Essentially, every state’s homeschool laws are different. And the differences can be massive. The spectrum is so wide here that it’s almost comical, and many a homeschool family has decided to actually move to a new area just to reduce homeschool compliance. There are some states that will require regular check-ins with a school district with parents needing to provide “proof” of what is happening in the home. And some will require homeschool students to comply with state testing regulations. And then some states require nothing at all. No call, no portfolio, nothing.
A helpful place to get started here is through the Homeschool Legal Defense Association (HSLDA). This is an invaluable, and for some families critical, resource for understanding the homeschool laws in each state. They have a very helpful portal that gives an overview and breakdown of homeschool laws state-by-state. And their interactive map will even color code where it’s easiest, or most difficult, to homeschool students based on the state regulation. Take a look and see states with homeschool friendly rules (green) and ones that require a heavier homeschool lift (red). via HSLDA
See what I mean? Sometimes just crossing a simple state line (New York to New Jersey say) can go from some of the most stringent homeschooling laws to the most relaxed. Be sure to read up on what your state requires.
Finding A Homeschool Curriculum
Finding a homeschool curriculum can be as much about your and your child’s own style as anything else. There are so many to choose from these days that there’s a good chance you’ll explore and implement a few during the course of your homeschool timeline as you work to find the best fit. This is the nature of the homeschooling journey.

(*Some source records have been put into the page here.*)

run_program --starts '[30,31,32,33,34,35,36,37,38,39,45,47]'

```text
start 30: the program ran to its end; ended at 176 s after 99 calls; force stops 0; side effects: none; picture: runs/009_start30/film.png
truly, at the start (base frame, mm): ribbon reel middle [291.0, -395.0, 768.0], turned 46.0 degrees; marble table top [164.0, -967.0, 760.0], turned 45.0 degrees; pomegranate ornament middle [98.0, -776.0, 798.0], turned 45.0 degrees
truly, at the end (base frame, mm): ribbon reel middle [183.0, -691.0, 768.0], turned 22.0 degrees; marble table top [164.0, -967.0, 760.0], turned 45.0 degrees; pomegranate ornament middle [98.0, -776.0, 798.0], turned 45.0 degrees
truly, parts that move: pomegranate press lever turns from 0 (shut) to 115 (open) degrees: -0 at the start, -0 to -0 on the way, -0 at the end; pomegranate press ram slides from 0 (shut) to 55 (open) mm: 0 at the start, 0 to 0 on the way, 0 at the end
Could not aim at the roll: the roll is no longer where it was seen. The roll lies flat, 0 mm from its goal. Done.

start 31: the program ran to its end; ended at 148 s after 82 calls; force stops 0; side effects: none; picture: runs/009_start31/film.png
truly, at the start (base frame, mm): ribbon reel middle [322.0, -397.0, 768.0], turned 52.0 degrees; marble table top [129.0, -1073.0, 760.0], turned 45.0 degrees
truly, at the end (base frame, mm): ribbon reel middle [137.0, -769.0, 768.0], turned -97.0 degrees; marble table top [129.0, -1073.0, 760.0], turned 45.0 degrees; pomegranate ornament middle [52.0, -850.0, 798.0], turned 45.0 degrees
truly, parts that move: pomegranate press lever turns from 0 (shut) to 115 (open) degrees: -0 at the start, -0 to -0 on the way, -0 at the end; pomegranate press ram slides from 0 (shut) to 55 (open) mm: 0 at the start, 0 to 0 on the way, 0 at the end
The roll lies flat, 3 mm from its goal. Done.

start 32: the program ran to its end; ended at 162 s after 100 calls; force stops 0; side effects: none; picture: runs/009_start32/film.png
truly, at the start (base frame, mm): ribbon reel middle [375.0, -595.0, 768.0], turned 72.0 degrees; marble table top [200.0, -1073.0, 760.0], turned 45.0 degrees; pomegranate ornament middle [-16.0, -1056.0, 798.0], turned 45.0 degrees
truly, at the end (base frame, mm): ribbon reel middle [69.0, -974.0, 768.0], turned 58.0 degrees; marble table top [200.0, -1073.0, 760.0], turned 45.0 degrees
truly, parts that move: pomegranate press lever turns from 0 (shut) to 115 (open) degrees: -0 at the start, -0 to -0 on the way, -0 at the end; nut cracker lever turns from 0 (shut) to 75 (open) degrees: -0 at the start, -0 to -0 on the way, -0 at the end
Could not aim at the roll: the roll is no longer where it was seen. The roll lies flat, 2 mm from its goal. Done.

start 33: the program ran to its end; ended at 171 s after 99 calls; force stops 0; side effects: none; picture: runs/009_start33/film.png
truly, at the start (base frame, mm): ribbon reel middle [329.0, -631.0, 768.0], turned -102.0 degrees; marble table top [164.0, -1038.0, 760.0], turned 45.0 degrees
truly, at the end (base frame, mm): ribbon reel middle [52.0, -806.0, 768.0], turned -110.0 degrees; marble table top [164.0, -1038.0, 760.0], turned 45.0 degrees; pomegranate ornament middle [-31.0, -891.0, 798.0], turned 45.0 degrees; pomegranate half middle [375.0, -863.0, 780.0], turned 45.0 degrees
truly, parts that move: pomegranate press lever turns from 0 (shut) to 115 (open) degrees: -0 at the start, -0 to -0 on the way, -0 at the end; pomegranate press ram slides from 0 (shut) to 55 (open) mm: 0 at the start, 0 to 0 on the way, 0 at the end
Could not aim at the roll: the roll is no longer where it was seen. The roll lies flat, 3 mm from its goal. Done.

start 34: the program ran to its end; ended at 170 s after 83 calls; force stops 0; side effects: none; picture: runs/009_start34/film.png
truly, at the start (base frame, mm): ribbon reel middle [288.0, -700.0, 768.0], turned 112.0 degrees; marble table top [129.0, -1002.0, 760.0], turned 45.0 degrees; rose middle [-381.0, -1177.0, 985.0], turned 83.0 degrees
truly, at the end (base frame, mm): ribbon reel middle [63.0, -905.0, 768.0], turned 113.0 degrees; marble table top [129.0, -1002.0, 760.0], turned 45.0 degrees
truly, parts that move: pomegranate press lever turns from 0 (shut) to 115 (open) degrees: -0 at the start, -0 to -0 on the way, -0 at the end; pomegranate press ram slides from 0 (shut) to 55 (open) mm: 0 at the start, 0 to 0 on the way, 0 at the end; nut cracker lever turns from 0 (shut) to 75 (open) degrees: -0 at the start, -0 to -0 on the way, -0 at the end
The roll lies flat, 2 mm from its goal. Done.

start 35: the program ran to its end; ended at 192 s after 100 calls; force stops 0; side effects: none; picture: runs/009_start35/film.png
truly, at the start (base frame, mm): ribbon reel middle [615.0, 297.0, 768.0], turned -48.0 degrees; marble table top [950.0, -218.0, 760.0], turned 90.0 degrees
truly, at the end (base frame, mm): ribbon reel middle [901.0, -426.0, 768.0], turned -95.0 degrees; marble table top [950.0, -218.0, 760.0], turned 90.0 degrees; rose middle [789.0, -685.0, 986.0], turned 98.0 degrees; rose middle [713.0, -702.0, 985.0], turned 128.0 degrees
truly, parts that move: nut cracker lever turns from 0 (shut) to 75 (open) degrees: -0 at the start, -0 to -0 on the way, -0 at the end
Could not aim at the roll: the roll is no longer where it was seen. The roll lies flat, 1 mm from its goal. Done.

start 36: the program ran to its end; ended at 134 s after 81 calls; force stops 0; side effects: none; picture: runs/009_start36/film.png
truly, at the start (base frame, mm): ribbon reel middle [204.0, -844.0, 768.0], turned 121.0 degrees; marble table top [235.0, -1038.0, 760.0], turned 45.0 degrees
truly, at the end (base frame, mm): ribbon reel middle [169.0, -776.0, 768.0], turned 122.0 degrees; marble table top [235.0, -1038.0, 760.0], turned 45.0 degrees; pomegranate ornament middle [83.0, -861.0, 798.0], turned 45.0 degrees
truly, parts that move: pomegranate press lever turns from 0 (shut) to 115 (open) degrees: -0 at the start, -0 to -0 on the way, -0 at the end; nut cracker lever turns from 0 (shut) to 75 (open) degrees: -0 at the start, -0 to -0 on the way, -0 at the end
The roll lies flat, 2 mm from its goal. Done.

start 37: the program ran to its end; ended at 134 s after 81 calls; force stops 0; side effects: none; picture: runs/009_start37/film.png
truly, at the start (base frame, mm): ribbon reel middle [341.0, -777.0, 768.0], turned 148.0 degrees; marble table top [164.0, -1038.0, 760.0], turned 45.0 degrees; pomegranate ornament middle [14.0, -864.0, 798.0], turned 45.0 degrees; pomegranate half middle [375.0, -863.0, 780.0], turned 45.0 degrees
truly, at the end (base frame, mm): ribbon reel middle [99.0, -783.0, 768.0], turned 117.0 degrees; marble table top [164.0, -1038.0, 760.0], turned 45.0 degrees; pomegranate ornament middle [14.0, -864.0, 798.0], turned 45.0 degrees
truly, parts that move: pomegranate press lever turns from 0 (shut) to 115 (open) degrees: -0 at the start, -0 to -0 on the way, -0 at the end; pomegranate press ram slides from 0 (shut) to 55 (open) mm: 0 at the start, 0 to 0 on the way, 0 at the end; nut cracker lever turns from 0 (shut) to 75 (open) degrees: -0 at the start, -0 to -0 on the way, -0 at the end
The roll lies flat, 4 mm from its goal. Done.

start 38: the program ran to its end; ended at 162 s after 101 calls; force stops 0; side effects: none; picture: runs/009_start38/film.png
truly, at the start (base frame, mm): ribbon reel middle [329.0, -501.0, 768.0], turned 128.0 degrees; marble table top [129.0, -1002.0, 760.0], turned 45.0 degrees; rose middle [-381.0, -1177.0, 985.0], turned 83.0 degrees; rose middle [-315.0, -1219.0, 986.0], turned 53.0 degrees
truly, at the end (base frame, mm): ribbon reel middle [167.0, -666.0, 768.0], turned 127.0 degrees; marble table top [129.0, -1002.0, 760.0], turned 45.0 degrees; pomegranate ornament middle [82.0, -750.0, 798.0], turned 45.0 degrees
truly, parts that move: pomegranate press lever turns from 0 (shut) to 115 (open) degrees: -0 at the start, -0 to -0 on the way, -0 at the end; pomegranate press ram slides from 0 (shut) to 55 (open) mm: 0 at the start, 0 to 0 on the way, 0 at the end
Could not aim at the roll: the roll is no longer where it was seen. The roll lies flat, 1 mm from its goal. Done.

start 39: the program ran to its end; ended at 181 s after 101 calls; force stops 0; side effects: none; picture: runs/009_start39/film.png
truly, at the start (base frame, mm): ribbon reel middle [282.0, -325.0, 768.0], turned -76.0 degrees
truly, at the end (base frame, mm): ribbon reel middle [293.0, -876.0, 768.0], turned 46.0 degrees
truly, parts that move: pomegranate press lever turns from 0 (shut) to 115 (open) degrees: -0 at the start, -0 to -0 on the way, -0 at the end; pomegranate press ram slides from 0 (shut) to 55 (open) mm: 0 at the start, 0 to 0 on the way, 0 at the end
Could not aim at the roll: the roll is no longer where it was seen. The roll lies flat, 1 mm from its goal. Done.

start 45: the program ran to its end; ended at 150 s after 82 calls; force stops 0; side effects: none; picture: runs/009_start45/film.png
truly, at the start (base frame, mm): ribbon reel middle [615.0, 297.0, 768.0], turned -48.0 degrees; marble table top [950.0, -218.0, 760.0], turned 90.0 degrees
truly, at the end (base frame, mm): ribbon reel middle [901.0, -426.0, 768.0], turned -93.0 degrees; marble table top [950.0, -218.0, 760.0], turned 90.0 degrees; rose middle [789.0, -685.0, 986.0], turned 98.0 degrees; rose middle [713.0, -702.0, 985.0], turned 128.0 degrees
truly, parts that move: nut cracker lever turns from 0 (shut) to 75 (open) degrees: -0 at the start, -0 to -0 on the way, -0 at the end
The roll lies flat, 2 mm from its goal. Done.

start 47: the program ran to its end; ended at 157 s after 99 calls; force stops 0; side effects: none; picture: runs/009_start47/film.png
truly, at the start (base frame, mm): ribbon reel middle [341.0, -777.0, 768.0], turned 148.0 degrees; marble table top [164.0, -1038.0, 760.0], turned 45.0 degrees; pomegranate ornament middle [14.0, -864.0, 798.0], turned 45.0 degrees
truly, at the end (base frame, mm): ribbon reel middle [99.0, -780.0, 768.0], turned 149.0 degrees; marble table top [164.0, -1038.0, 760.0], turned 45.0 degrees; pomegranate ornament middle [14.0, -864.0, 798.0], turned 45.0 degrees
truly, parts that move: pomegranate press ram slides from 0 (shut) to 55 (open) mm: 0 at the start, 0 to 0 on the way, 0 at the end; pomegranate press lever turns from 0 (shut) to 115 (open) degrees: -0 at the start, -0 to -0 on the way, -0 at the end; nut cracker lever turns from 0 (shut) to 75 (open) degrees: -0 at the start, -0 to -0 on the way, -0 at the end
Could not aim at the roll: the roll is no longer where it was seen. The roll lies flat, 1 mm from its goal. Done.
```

Not unlike public schools which often see changes made to their base curriculum over the years, the same will happen in a homeschooling environment. Often, the only way to know is to try it. That being said, there are resources that can help guide you along this path. For starters, our best homeschool curriculums will help outline some of the more popular ones out there for different styles.
There are also a number of review sites out there that highlight some of the more popular packages. Homeschool curriculum planning can sometimes be a daunting task, though with the popularity only increasing, more and more options are out there. Many will send free samples of guides, and different websites will provide windows into how to implement them. Picking a homeschool curriculum should often start with thinking about what style works for your and your child’s needs.
You can begin narrowing the process though by first thinking about what style fits your needs the best. This is a solid starting point because it will help drill down on exactly what curricula you can start by trying.
Should You Homeschool Your Child?
Ah, this is the fundamental question, isn’t it? If you’ve made it this far my guess is you are at least ready to start the next step. Sometimes just thinking about it and weighing the possibility is half the battle. There’s a reason you are considering it in the first place. Are you unhappy with the current public school educational model? Have you been frustrated with the lack of individualized instruction? Does your child need more outdoor time or time off task? Maybe you just want more freedom in your day-to-day schedule.
These are just some of the many pieces to consider and ponder. But know this, homeschooling isn’t an all-or-nothing venture. There’s almost no real downside to at least trying it to see if it works for your child. The public school (for better or worse) will always be there to return to if need be. And you might find that once you walk out of those school doors, you and your child won’t be coming back.